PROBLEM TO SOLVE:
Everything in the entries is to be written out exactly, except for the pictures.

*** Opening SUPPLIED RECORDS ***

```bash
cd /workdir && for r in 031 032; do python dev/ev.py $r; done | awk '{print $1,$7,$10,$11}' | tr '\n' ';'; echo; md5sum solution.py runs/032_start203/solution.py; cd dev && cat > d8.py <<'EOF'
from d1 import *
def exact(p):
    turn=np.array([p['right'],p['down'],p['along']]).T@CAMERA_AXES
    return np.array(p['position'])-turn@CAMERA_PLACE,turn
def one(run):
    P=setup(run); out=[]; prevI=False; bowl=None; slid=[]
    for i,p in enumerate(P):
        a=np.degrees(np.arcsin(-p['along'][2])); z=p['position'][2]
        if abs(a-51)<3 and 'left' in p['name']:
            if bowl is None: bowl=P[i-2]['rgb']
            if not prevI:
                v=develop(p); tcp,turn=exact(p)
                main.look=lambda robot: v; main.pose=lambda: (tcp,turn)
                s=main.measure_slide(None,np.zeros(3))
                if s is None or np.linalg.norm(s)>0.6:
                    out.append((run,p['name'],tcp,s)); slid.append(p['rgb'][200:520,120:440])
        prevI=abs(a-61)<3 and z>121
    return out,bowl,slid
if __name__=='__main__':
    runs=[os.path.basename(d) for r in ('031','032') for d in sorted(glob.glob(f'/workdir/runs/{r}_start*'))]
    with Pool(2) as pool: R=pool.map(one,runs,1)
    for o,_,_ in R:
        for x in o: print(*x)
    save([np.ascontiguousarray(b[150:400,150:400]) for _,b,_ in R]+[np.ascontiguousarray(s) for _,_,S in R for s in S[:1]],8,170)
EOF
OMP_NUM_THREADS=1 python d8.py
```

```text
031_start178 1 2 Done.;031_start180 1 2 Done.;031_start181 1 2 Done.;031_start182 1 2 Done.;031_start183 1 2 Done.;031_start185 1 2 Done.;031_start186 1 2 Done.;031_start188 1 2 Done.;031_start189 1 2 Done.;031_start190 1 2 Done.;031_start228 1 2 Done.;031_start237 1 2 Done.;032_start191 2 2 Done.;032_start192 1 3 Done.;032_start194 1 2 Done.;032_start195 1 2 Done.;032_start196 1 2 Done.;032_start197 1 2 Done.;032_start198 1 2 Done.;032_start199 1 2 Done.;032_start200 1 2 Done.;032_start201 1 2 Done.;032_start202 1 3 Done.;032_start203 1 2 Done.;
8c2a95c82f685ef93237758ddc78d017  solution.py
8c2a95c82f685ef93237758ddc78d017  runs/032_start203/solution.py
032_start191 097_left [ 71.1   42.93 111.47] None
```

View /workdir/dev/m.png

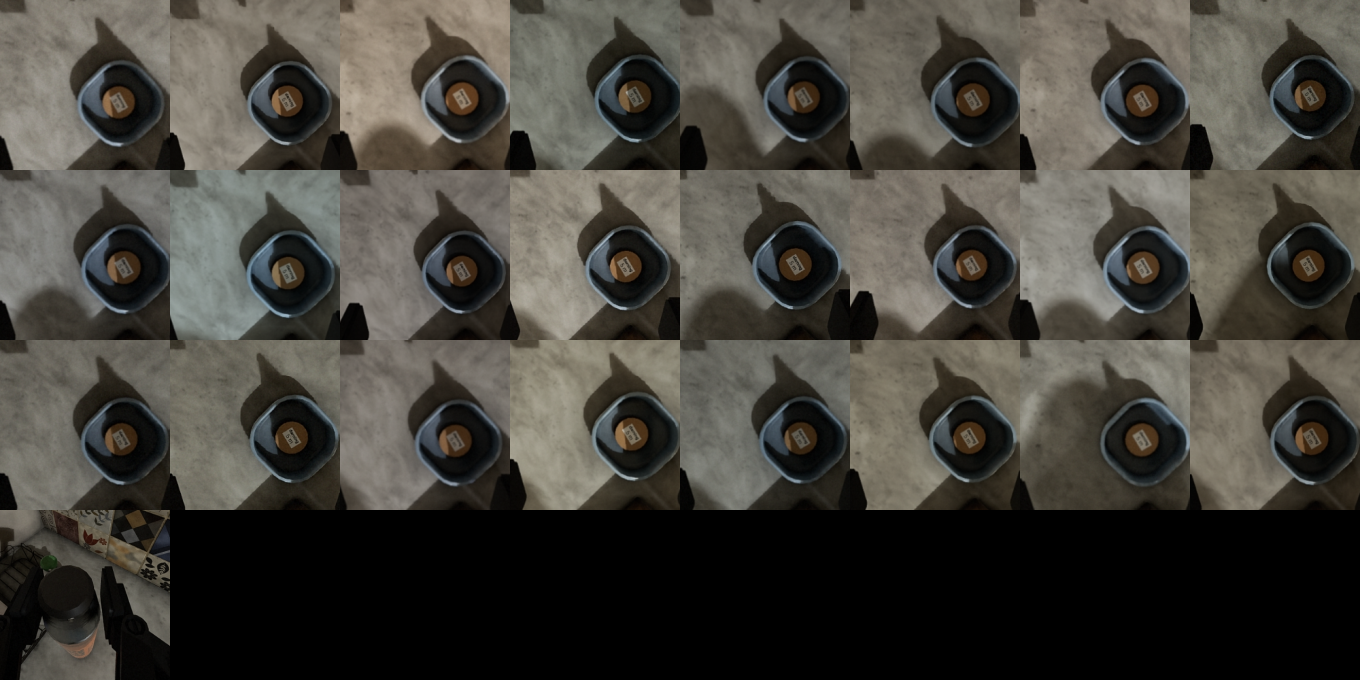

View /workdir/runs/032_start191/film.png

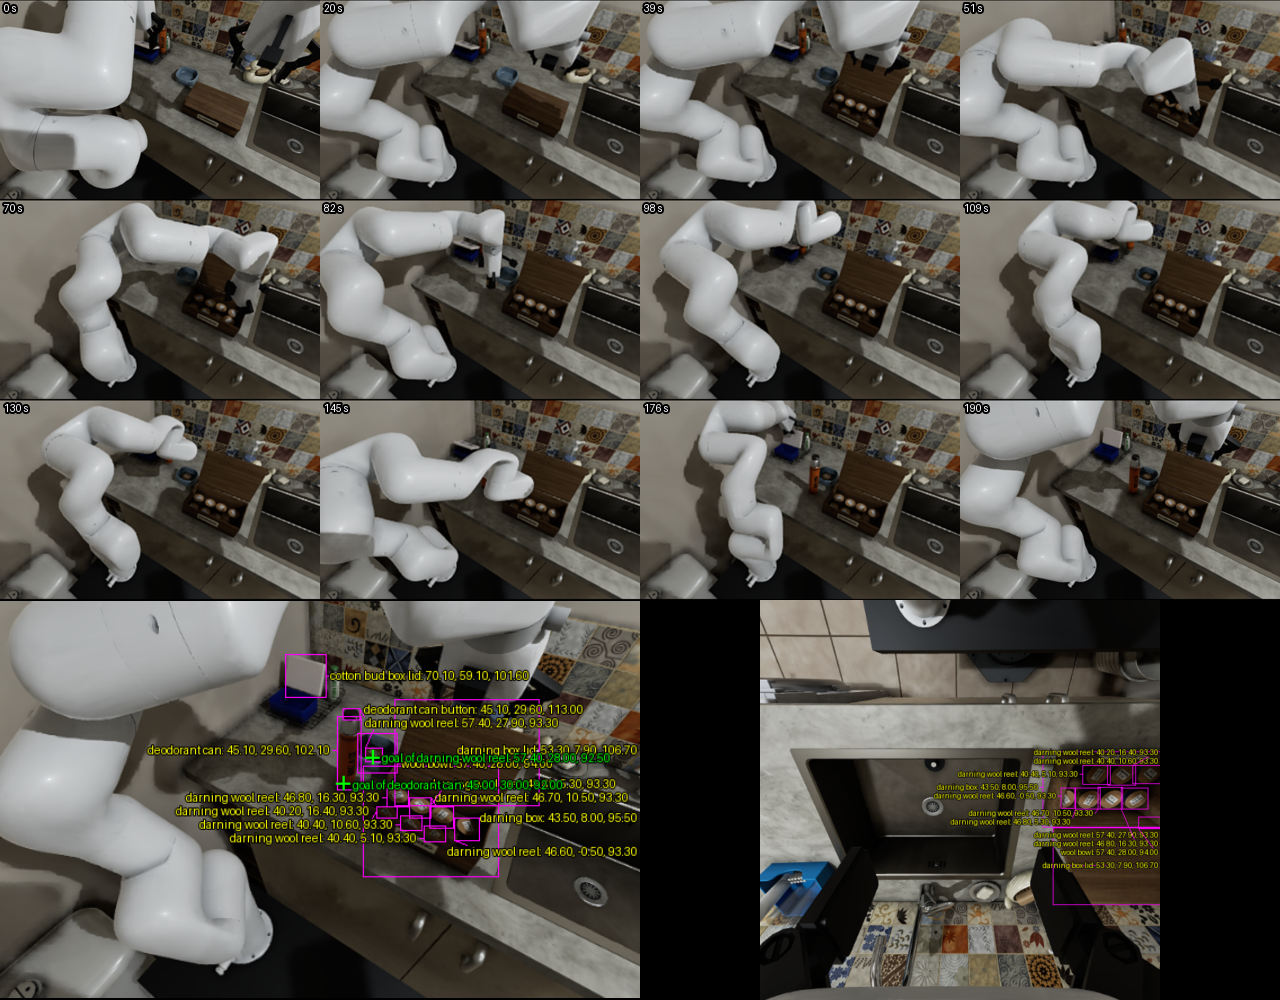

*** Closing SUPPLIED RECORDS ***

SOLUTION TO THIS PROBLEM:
```bash
cd /workdir && for r in 031 032; do python dev/ev.py $r; done | awk '{print $1,$7,$10,$11}' | tr '\n' ';'; echo; md5sum solution.py runs/032_start203/solution.py; cd dev && cat > d8.py <<'EOF'
from d1 import *
def exact(p):
    turn=np.array([p['right'],p['down'],p['along']]).T@CAMERA_AXES
    return np.array(p['position'])-turn@CAMERA_PLACE,turn
def one(run):
    P=setup(run); out=[]; prevI=False; bowl=None; slid=[]
    for i,p in enumerate(P):
        a=np.degrees(np.arcsin(-p['along'][2])); z=p['position'][2]
        if abs(a-51)<3 and 'left' in p['name']:
            if bowl is None: bowl=P[i-2]['rgb']
            if not prevI:
                v=develop(p); tcp,turn=exact(p)
                main.look=lambda robot: v; main.pose=lambda: (tcp,turn)
                s=main.measure_slide(None,np.zeros(3))
                if s is None or np.linalg.norm(s)>0.6:
                    out.append((run,p['name'],tcp,s)); slid.append(p['rgb'][200:520,120:440])
        prevI=abs(a-61)<3 and z>121
    return out,bowl,slid
if __name__=='__main__':
    runs=[os.path.basename(d) for r in ('031','032') for d in sorted(glob.glob(f'/workdir/runs/{r}_start*'))]
    with Pool(2) as pool: R=pool.map(one,runs,1)
    for o,_,_ in R:
        for x in o: print(*x)
    save([np.ascontiguousarray(b[150:400,150:400]) for _,b,_ in R]+[np.ascontiguousarray(s) for _,_,S in R for s in S[:1]],8,170)
EOF
OMP_NUM_THREADS=1 python d8.py
```

```text
031_start178 1 2 Done.;031_start180 1 2 Done.;031_start181 1 2 Done.;031_start182 1 2 Done.;031_start183 1 2 Done.;031_start185 1 2 Done.;031_start186 1 2 Done.;031_start188 1 2 Done.;031_start189 1 2 Done.;031_start190 1 2 Done.;031_start228 1 2 Done.;031_start237 1 2 Done.;032_start191 2 2 Done.;032_start192 1 3 Done.;032_start194 1 2 Done.;032_start195 1 2 Done.;032_start196 1 2 Done.;032_start197 1 2 Done.;032_start198 1 2 Done.;032_start199 1 2 Done.;032_start200 1 2 Done.;032_start201 1 2 Done.;032_start202 1 3 Done.;032_start203 1 2 Done.;
8c2a95c82f685ef93237758ddc78d017  solution.py
8c2a95c82f685ef93237758ddc78d017  runs/032_start203/solution.py
032_start191 097_left [ 71.1   42.93 111.47] None
```

View /workdir/dev/m.png


View /workdir/runs/032_start191/film.png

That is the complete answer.